The Chicago Cubs should be popping champagne bottles in celebration that Carlos Zambrano won’t need season-ending surgery for his shoulder. He was diagnosed with tendinitis and inflammation in his shoulder, which is much better than what the Chicago Tribune and Chicago Sun-Times was hinting at the last few days. The Cubs will only go as far as Zambrano can make it.

Rich Harden is having some issues and will have a start pushed back, Dempster hasn’t thrown this many innings since he was on the Florida Marlins, Lilly kind of imploded at the end of the season last year, and I will never trust Jason Marquis. The replacement starters for the Cubs would either be Sean Marshall or long-reliever, Jon Lieber. Marshall seems to pitch one good game and followed it by two awful outings. I don’t think Lieber would be a sufficient addition either, he has been hurt for most of the season. Angel Guzman could possibly start a game, but he has been hurt for nearly the entire season and has yet to win a start in his limited history as a starter.

I think that Zambrano and Harden should make it to the post-season, but their ability to go on 3-days rest on a few occasions isn’t an ideal situation. Zambrano hasn’t been good on 3-days rest and would fear Harden would be over-worked.
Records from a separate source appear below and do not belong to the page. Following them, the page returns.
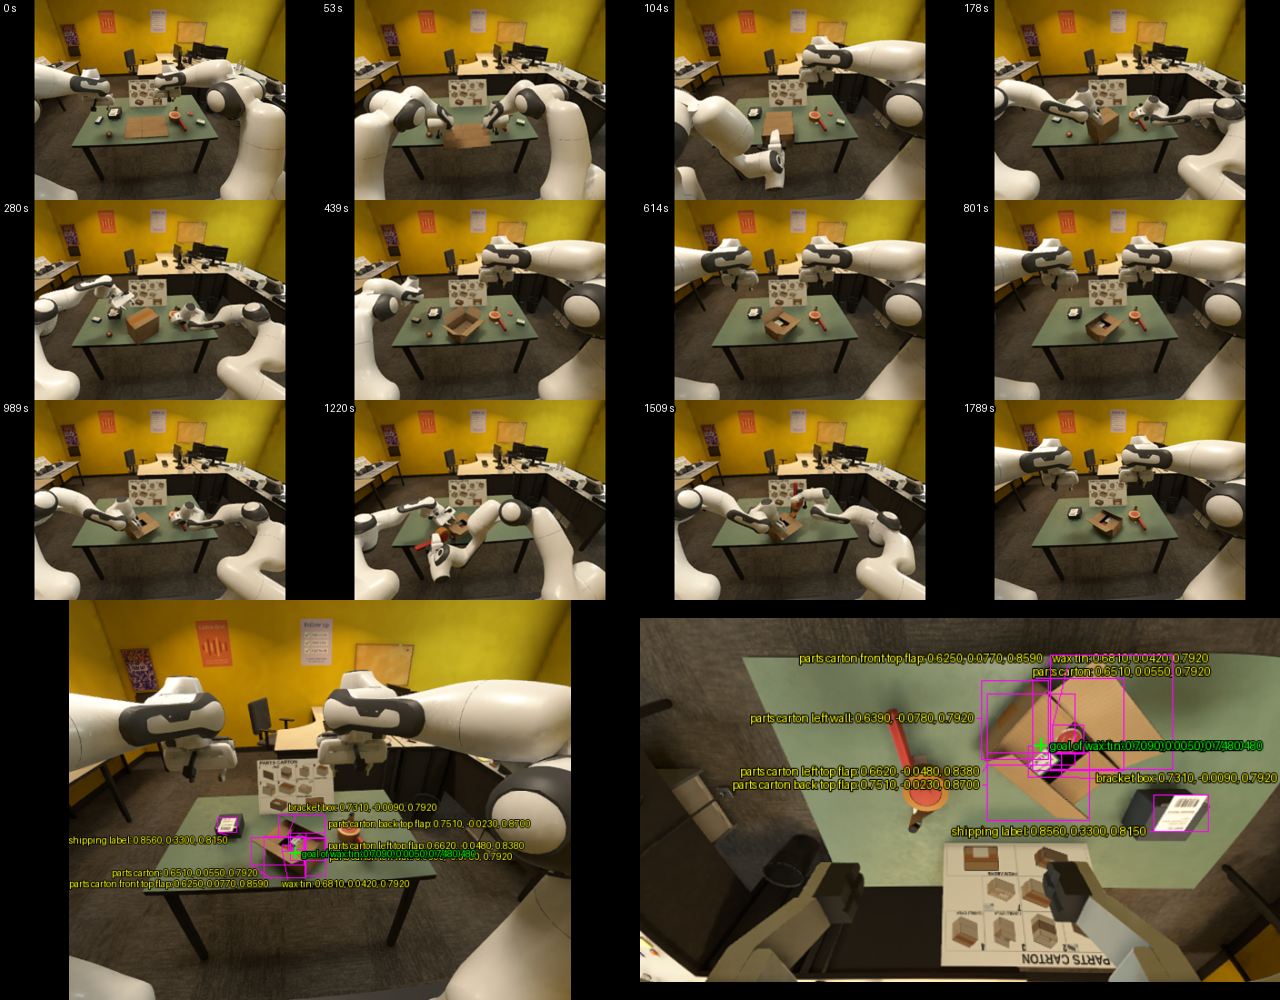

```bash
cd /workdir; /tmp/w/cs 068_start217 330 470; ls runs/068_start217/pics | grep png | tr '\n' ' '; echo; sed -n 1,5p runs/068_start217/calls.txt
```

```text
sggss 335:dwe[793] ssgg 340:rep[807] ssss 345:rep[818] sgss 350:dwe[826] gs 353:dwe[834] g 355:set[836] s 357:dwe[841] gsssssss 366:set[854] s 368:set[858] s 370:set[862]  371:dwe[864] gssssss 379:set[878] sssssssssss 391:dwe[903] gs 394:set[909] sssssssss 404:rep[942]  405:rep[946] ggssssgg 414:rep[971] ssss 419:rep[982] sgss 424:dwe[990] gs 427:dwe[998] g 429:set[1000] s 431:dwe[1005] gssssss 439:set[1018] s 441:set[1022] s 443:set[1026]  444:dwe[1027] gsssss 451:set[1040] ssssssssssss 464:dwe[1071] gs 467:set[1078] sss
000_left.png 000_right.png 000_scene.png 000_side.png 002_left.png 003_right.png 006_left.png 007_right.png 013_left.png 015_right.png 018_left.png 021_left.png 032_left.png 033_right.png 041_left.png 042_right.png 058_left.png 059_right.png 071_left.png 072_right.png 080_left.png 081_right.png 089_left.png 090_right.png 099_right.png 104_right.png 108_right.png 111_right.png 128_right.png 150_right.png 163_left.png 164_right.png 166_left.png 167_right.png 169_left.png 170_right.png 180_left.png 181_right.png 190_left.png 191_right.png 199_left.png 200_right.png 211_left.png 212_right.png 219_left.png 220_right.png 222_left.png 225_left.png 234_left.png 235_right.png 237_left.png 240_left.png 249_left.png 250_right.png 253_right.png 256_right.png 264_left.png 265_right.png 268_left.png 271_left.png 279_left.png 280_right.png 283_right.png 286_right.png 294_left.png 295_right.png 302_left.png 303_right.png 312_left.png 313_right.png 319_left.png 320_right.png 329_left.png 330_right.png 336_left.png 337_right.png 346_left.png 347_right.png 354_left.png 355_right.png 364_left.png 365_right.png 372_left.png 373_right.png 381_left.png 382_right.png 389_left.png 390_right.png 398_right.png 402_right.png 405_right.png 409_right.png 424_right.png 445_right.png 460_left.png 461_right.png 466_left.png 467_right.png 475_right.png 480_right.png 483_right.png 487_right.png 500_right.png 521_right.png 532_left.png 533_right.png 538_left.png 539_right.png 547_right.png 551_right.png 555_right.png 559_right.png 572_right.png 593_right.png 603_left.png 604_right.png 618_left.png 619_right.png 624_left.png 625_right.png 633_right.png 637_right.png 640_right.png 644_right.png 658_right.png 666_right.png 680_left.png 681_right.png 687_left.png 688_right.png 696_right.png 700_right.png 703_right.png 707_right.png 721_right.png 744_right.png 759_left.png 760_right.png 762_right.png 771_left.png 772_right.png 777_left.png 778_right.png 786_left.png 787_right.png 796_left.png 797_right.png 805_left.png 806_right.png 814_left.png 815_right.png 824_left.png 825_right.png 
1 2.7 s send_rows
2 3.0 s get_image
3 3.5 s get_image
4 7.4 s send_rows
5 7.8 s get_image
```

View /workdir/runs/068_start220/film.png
My theory would work and think it would be best. I know Kerry Wood has been a great closer, but he has post-season experience and seems to be pitching really well. If they were to convert Wood back to a starter for the rest of the season, they would have to start building up his arm strength right now. I know Jeff Samardzjia was a starter in the minors this season, but his ERA wasn’t great and doesn’t have the ability yet to get guys out the 2nd or 3rd time through the lineup.

If Zambrano or Harden can’t make it through their next start, you have to think that starting Kerry Wood would at least make it through Pinella or GM Hendry’s thought process. He is a free agent after this season, so Wood may not want to risk injury, but it may be the Cubs’ best option to winning their first World Series since 1908.